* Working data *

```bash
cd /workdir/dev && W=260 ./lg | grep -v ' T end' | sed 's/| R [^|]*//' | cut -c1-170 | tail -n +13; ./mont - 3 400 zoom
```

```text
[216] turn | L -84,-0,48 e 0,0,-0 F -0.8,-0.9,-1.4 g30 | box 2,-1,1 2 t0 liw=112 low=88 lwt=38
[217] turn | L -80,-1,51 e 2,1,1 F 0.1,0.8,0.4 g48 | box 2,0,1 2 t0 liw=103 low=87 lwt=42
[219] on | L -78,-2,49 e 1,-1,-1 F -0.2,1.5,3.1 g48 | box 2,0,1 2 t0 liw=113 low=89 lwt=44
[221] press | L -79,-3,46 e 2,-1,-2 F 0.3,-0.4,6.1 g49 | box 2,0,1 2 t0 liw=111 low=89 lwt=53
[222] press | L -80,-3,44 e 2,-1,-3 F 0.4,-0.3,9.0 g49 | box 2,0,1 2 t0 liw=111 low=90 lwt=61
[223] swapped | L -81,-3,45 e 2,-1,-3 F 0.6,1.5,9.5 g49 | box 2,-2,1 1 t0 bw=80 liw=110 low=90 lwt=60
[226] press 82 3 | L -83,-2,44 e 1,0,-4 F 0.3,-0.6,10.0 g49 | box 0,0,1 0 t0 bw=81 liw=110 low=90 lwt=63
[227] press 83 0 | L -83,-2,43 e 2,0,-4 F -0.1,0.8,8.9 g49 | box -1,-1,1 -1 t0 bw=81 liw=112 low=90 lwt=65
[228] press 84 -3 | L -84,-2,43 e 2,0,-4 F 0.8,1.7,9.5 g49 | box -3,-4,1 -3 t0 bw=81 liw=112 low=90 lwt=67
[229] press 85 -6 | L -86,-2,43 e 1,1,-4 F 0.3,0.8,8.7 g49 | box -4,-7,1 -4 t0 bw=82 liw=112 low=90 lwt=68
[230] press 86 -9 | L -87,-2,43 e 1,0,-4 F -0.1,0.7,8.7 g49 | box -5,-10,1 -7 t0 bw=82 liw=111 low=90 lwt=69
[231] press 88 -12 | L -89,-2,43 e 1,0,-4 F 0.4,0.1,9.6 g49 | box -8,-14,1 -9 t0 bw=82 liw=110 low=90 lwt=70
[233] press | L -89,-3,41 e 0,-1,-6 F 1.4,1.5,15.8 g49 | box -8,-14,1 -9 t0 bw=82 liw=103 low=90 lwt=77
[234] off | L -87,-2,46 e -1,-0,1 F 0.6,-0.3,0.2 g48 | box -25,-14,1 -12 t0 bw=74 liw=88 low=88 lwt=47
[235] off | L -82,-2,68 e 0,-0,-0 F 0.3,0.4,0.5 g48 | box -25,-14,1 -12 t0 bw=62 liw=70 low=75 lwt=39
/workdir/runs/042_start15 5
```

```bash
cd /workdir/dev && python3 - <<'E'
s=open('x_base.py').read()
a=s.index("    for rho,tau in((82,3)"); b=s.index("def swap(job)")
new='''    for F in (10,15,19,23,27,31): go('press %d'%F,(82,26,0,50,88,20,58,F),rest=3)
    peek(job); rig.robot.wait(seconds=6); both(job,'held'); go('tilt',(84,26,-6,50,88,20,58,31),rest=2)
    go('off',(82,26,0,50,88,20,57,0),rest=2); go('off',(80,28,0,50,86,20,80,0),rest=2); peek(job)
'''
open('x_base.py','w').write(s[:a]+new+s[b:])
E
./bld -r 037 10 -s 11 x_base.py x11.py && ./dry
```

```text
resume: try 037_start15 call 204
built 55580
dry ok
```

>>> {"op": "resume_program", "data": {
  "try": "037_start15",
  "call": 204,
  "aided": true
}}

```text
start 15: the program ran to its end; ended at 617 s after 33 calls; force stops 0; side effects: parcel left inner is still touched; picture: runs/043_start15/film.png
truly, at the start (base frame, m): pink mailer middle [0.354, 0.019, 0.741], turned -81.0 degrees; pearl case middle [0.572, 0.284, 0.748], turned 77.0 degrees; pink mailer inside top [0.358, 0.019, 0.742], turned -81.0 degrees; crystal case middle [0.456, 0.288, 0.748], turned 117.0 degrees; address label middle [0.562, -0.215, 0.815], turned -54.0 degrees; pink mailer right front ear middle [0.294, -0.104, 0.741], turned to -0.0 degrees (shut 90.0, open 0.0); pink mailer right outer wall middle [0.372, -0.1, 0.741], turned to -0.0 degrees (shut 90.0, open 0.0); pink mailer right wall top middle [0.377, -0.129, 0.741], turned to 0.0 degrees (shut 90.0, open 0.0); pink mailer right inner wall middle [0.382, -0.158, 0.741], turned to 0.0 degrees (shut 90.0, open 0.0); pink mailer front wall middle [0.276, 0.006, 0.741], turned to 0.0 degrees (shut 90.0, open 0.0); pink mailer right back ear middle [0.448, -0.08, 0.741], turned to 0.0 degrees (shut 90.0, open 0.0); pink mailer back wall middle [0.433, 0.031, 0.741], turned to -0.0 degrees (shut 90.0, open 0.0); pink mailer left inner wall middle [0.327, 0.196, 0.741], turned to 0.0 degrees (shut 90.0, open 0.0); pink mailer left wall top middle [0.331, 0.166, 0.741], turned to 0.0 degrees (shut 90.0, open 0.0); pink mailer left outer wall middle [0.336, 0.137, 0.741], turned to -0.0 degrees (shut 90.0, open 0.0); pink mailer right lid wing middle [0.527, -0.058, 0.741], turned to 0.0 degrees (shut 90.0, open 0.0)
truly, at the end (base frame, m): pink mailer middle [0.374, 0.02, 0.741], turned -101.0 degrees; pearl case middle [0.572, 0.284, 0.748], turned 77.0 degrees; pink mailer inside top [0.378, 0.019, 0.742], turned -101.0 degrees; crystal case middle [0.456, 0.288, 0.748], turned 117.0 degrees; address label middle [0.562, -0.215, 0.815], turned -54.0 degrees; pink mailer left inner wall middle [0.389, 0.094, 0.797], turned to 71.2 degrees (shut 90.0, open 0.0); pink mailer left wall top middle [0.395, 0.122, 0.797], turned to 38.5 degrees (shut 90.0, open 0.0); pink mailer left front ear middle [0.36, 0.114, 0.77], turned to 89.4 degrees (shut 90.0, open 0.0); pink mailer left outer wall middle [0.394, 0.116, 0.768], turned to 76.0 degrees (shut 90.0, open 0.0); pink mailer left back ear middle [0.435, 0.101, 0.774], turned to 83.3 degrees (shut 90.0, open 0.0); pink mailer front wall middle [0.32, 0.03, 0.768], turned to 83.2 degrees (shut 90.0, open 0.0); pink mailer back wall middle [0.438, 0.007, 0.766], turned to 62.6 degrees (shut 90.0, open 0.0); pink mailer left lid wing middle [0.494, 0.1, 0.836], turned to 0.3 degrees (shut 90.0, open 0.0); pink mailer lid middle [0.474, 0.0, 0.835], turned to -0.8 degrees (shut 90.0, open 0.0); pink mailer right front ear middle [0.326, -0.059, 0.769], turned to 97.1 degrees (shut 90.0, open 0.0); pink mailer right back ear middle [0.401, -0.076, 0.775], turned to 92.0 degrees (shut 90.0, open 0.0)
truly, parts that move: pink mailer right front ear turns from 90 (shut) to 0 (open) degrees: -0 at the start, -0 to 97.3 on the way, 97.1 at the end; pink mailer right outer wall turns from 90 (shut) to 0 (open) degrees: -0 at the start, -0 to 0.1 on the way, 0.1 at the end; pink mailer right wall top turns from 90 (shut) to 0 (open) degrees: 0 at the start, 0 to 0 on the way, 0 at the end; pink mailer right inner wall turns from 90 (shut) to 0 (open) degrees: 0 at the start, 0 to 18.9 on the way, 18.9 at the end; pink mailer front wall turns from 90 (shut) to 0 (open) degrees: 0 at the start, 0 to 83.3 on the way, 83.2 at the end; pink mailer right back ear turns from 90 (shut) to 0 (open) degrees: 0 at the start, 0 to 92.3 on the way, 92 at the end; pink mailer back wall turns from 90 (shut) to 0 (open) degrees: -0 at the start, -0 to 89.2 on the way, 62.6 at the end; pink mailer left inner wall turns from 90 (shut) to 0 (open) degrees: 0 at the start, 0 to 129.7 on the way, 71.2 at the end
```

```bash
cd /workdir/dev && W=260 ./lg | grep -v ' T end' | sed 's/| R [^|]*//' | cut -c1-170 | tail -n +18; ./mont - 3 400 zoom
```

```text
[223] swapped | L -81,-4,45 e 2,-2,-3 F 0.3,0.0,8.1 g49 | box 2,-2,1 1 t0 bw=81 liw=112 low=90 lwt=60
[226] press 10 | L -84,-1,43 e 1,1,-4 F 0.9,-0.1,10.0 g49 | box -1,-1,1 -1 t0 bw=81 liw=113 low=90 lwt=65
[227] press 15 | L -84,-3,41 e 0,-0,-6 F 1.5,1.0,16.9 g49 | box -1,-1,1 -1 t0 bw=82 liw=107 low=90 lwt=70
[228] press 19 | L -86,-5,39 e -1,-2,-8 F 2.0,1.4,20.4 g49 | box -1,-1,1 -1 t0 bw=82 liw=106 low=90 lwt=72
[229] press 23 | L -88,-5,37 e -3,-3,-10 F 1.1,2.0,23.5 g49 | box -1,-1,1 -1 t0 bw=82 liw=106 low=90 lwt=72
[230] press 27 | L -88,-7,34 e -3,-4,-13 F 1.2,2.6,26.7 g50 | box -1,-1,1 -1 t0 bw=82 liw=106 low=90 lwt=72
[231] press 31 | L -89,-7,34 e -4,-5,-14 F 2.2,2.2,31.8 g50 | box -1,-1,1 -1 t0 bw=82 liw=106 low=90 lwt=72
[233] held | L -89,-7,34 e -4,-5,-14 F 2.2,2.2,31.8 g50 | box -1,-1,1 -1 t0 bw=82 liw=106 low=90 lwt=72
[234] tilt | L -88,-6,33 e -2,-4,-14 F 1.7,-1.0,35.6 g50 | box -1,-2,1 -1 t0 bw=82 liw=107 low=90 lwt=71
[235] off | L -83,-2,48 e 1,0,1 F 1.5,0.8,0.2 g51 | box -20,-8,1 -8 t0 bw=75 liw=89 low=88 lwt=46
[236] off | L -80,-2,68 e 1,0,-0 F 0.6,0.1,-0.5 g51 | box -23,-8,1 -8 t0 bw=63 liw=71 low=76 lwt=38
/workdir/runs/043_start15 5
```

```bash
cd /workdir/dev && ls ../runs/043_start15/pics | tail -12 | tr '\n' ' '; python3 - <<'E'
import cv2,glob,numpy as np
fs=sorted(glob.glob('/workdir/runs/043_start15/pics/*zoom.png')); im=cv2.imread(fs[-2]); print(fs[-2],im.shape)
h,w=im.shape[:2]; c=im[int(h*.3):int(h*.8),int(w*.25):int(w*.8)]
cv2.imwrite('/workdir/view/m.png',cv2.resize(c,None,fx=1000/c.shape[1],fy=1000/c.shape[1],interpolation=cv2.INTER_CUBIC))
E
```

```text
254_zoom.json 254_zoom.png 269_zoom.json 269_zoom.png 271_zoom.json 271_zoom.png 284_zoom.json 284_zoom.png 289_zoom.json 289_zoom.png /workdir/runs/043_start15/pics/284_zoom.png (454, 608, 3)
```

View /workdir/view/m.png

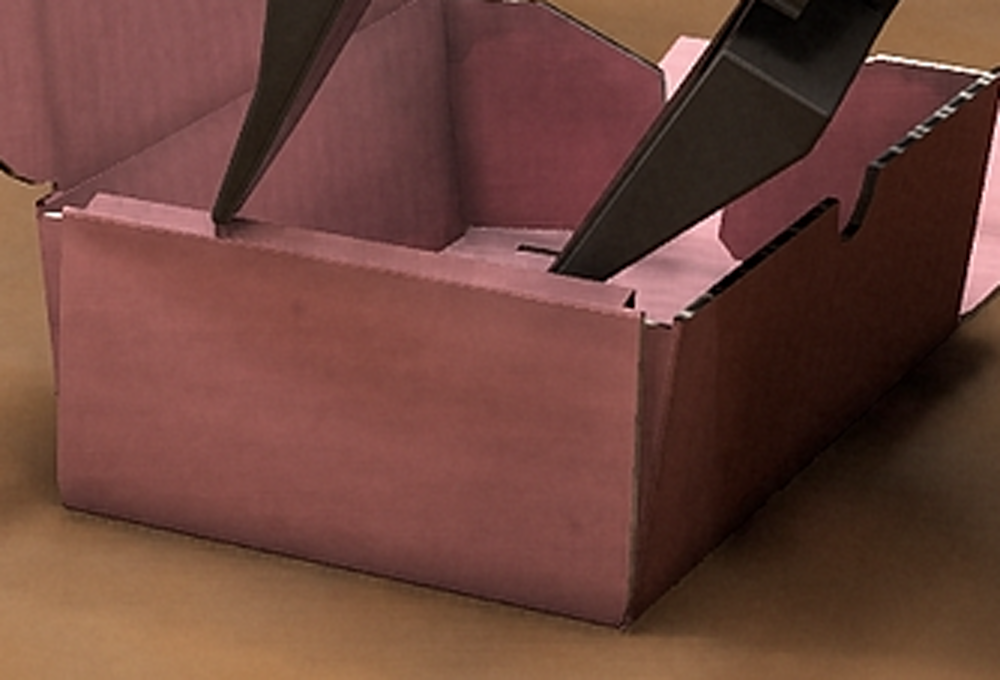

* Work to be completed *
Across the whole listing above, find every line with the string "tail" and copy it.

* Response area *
cd /workdir/dev && W=260 ./lg | grep -v ' T end' | sed 's/| R [^|]*//' | cut -c1-170 | tail -n +13; ./mont - 3 400 zoom
cd /workdir/dev && W=260 ./lg | grep -v ' T end' | sed 's/| R [^|]*//' | cut -c1-170 | tail -n +18; ./mont - 3 400 zoom
cd /workdir/dev && ls ../runs/043_start15/pics | tail -12 | tr '\n' ' '; python3 - <<'E'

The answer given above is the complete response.